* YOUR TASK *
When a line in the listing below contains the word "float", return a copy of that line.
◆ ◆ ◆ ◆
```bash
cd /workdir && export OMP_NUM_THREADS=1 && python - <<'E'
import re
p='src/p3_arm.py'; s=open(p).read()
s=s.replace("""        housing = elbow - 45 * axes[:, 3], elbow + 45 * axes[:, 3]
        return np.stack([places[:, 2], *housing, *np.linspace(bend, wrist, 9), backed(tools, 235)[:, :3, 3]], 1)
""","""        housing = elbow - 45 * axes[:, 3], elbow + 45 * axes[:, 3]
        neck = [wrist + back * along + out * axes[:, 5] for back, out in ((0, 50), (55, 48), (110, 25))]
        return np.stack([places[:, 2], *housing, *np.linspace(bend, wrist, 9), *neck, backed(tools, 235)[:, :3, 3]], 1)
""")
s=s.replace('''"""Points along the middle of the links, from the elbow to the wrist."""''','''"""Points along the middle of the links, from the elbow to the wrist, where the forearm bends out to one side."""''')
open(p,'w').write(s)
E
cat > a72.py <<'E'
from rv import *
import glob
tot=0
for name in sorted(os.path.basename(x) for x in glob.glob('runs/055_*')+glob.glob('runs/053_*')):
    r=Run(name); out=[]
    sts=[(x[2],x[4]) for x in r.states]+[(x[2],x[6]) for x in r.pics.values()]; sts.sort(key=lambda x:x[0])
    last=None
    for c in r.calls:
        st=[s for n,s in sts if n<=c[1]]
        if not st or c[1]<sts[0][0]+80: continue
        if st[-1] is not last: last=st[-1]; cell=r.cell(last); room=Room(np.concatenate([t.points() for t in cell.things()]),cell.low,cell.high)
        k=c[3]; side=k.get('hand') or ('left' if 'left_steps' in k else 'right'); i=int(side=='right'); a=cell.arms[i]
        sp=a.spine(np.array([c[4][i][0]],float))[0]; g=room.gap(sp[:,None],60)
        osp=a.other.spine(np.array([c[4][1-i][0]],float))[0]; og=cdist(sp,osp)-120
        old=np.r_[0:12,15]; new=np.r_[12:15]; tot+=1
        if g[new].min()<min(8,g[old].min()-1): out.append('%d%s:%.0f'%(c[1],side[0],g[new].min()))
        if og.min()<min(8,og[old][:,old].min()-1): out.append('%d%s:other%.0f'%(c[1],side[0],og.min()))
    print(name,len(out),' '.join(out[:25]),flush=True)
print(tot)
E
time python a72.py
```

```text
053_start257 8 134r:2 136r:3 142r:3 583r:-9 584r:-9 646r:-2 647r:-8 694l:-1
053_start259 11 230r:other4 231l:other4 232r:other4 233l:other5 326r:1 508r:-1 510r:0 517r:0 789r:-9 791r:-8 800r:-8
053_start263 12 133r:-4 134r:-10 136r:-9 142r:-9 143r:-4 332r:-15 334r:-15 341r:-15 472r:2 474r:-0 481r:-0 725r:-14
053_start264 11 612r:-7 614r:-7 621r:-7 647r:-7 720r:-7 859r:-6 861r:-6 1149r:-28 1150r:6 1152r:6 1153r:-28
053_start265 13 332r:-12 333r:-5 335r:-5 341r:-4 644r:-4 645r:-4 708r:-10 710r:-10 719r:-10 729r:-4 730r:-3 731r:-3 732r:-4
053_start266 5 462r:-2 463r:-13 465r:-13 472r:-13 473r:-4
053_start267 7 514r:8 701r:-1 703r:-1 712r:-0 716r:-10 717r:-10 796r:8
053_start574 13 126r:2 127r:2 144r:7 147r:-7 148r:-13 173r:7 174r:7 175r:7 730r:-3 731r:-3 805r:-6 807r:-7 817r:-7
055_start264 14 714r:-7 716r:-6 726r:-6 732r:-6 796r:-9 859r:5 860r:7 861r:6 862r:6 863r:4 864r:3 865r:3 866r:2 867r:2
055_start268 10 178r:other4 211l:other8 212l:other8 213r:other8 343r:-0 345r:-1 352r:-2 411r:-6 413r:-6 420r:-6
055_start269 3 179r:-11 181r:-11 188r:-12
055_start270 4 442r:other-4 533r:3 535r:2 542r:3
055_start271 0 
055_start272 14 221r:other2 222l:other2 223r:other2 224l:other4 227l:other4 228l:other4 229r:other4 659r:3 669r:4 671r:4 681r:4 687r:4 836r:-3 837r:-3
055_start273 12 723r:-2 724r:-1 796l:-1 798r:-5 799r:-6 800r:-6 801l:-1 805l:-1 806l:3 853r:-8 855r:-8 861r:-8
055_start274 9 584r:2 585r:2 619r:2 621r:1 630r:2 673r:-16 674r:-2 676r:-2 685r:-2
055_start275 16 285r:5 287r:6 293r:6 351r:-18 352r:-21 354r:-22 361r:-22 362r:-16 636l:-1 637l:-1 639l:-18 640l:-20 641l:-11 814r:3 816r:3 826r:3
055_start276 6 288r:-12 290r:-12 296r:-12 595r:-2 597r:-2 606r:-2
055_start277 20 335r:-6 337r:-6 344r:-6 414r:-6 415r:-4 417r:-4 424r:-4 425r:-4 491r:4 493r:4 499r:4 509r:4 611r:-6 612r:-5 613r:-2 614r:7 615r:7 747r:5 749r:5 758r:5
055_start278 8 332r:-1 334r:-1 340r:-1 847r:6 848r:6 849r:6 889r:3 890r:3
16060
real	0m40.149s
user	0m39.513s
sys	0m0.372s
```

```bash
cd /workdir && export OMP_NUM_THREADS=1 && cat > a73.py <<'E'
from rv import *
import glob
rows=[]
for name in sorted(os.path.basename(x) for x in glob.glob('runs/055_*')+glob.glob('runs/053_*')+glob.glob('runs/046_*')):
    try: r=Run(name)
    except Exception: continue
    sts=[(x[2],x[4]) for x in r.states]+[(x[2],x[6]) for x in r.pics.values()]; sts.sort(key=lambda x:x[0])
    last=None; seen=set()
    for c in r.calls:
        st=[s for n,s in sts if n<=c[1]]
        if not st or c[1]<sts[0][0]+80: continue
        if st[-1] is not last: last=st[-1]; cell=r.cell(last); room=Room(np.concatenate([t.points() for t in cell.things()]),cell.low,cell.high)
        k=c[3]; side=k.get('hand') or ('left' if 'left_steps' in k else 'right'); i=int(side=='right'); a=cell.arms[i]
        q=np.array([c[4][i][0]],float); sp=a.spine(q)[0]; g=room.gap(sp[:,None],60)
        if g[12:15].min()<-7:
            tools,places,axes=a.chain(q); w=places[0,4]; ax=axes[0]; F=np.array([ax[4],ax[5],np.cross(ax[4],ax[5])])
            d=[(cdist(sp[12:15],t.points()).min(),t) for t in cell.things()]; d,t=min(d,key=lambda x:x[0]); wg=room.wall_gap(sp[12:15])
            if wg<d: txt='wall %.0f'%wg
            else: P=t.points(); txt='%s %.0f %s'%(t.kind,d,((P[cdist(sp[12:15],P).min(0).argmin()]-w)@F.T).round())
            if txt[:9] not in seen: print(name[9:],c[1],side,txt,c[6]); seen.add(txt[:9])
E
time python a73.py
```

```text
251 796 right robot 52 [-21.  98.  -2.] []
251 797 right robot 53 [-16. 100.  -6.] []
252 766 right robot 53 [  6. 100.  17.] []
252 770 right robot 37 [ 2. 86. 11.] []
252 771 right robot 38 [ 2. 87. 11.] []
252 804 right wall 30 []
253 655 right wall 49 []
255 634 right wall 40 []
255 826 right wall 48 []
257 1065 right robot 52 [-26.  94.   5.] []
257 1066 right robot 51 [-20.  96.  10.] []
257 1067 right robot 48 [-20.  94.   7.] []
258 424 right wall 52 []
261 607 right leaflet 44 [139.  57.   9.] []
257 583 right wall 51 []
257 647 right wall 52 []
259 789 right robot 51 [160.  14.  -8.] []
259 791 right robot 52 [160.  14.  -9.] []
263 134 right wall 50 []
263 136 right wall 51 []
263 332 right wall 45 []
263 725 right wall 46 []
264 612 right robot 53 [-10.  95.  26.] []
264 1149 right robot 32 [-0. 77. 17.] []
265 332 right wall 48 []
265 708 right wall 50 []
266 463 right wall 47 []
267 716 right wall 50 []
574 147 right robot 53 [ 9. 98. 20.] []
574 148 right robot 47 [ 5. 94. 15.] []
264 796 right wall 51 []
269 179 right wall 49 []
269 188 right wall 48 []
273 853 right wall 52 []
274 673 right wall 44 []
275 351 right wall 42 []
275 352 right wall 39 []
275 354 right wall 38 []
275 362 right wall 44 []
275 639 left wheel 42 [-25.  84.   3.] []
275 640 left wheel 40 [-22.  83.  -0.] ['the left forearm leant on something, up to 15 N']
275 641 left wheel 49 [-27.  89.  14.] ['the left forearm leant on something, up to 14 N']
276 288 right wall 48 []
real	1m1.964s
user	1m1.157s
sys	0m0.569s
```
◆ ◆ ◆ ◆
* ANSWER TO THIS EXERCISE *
        sp=a.spine(np.array([c[4][i][0]],float))[0]; g=room.gap(sp[:,None],60)
        osp=a.other.spine(np.array([c[4][1-i][0]],float))[0]; og=cdist(sp,osp)-120
        q=np.array([c[4][i][0]],float); sp=a.spine(q)[0]; g=room.gap(sp[:,None],60)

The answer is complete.